What’s it called when you fall in love with your captors, even if they’re obnoxious little tyrants?
No, no, not Stockholm Syndrome.
Ah, yes… “parenting”
That’s the word.
If you can start the toilet paper roll without clawing it like a velociraptor then you’re a wizard.
Mom: Aww she is having so much fun!
Child (blowing bubbles and popping them): I CREATE AND DESTROY. I AM A GOD.
Coworker: Do you ever think about work at home?
Me: I don’t even think about work at work.
Them: you look great, have you been losing weight?
Me: idk I haven’t weighed myself in months but I have been eating croissants for breakfast every morning so maybe I just look happier
I just used Quandary in casual conversation, like some sort of philosophical genius, and everyone laughed and then I ran back to my computer to make sure I used it correctly and I did, so you may call me Professor.
[Last supper]
Jesus: Same time next week guys?
*they all nod*
Judas: I’ll book a table for 12
Jesus: you mean 13
Judas: yeah..13, I meant 13
For someone who hates the circus, I sure have dated a lot of clowns.
My👏spacebar👏is👏broken👏so👏I’m👏using👏the👏clapping👏emoji👏instead👏I’m👏not👏trying👏to👏make👏a👏point
Apocalypse 101: Don’t befriend the cool looking guy with a bunch of guns.

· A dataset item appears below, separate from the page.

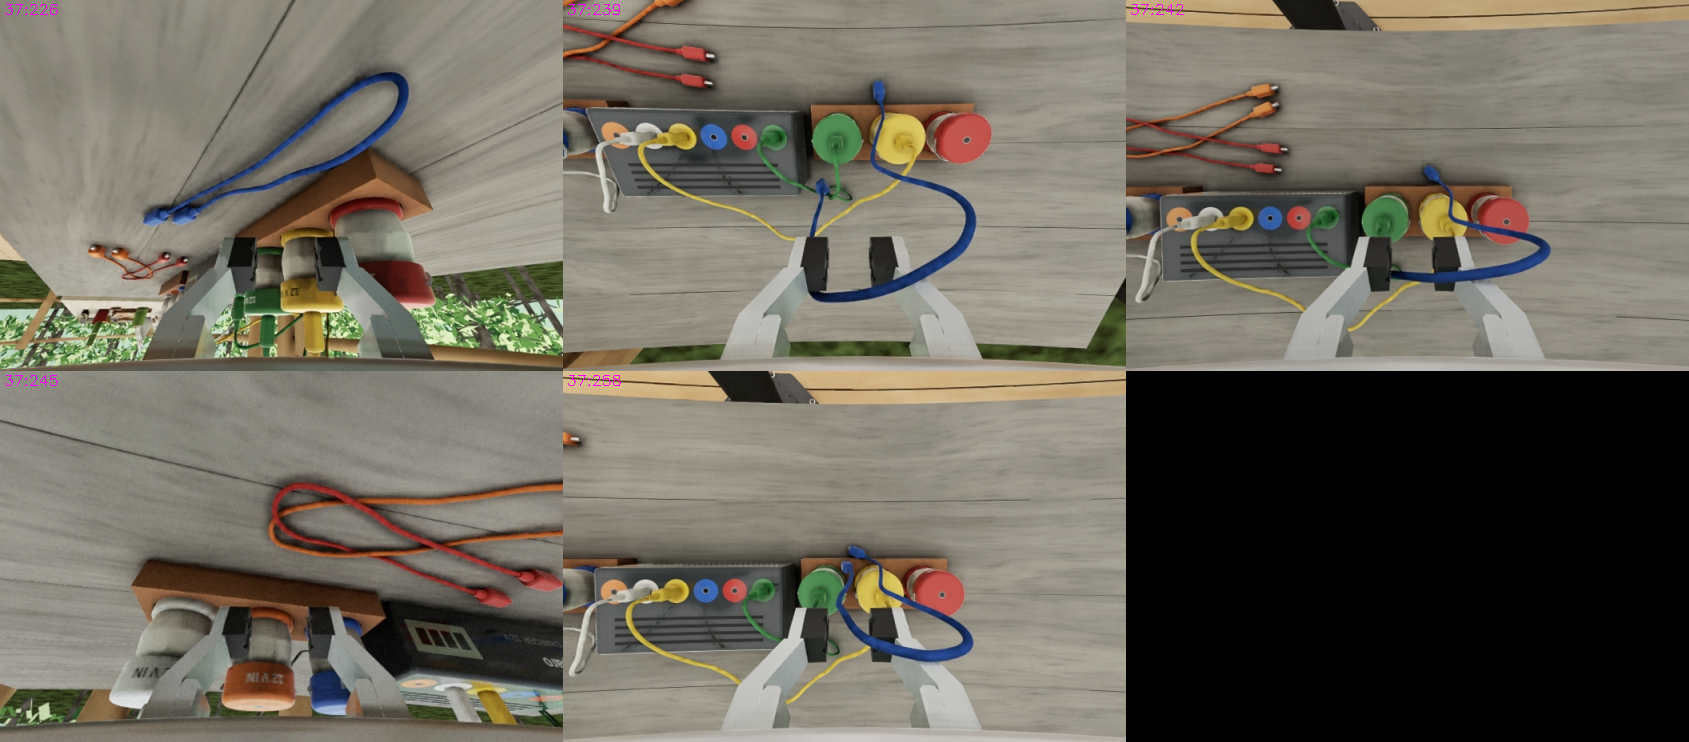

Go with the one who knows how to tie knots, and can tell which plants are poisonous.
[getting fired from NASA]
Is it because I kept saying “Technically we’re already in space?”
how do we expect our kids to learn from our mistakes when we’re still out there buying too many bananas just like our parents did
‘I like mouse but I couldn’t eat a whole one’
– Our sodding cat
My cactus judges
All of the other houseplants
For how much they drink
Me: *buying one beer, one carrot, one potatoe & one steak*
Cashier: you must be single?
Me: yes, lol. How did you know?
Cashier: you’re ugly.
Wife and daughter are baking which means the air is filled with people arguing about baking soda.
Your other foot. Nope. Still the other foot. You have two feet this isn’t hard. THE. OTHER. FOOT. OMG
-me watching a toddler put shoes on
Growing out my freckles.
[talking to son on the phone]
“I ran away 3 weeks. You never called the police”
I’m sorry. We’ve been very busy with the holidays and all.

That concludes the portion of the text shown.